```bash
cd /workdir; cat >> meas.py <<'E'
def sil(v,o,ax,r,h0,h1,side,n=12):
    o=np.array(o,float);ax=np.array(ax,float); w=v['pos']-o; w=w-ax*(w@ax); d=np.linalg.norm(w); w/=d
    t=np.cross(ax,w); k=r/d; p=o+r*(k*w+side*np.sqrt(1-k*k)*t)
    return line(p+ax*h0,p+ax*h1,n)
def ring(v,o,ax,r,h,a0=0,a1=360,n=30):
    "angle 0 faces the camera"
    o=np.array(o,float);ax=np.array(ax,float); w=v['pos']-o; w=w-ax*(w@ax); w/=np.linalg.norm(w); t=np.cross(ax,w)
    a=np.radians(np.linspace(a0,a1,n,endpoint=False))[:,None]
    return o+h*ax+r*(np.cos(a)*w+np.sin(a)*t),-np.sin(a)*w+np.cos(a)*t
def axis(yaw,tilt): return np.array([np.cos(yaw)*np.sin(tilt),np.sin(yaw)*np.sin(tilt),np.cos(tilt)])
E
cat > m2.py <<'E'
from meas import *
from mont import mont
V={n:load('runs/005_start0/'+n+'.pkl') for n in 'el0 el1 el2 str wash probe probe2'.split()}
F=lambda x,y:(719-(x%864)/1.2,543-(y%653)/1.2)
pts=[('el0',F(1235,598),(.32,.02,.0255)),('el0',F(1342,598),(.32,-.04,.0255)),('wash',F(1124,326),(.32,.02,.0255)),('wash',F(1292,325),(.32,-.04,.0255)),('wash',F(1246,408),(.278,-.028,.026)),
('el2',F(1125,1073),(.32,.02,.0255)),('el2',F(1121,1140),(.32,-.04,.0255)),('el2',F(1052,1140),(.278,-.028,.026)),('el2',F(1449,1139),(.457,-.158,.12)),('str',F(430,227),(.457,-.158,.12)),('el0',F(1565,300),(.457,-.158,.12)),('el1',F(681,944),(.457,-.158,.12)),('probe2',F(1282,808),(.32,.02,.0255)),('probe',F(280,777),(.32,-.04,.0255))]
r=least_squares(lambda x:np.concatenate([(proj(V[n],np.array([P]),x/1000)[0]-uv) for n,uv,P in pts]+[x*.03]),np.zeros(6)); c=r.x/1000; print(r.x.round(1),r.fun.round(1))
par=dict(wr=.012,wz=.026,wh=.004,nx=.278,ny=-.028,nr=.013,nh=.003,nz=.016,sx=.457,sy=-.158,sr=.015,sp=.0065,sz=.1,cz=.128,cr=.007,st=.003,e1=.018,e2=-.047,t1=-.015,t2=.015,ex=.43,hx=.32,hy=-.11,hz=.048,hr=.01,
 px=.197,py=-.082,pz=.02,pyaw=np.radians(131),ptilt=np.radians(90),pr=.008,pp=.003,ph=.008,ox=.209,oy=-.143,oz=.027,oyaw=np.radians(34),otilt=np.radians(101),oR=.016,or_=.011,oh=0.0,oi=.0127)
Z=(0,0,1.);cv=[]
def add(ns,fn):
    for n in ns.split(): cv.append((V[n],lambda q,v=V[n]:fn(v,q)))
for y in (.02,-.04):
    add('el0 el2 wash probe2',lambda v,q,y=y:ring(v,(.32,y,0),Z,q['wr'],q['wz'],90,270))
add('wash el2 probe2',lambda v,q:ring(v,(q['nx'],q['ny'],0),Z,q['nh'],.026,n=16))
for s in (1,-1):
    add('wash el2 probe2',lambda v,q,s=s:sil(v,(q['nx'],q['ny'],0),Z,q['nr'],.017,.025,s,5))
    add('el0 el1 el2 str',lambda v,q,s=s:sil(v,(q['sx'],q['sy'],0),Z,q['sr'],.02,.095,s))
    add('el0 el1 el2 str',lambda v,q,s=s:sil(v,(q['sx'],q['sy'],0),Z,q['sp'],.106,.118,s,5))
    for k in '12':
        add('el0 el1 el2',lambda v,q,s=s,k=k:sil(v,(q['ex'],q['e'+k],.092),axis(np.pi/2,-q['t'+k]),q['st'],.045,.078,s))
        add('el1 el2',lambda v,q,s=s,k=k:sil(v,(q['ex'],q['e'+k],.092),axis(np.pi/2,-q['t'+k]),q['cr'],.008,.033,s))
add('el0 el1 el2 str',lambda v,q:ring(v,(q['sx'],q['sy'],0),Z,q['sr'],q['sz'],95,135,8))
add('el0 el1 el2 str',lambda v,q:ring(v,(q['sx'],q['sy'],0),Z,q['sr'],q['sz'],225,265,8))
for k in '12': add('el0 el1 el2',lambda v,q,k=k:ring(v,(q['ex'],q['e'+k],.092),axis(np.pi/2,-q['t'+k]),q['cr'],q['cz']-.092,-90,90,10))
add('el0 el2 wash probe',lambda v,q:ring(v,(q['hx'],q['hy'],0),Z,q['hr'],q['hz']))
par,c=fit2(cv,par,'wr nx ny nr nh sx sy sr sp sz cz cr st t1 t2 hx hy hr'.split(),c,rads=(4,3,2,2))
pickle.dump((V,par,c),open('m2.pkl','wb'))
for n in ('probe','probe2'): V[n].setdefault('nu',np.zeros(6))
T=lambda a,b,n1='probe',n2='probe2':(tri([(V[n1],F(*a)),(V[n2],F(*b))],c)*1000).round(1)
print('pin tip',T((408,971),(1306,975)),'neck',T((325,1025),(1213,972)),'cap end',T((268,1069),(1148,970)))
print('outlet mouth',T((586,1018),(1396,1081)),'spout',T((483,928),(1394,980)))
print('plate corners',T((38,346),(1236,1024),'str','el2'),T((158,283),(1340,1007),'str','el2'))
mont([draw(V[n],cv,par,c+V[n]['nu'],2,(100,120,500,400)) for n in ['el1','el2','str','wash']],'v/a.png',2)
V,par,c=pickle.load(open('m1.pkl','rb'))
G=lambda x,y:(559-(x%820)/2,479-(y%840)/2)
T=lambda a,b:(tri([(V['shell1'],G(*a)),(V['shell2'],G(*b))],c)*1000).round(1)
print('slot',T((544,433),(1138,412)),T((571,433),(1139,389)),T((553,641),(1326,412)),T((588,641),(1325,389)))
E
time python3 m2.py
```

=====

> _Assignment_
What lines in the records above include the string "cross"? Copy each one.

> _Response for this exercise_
    t=np.cross(ax,w); k=r/d; p=o+r*(k*w+side*np.sqrt(1-k*k)*t)
    o=np.array(o,float);ax=np.array(ax,float); w=v['pos']-o; w=w-ax*(w@ax); w/=np.linalg.norm(w); t=np.cross(ax,w)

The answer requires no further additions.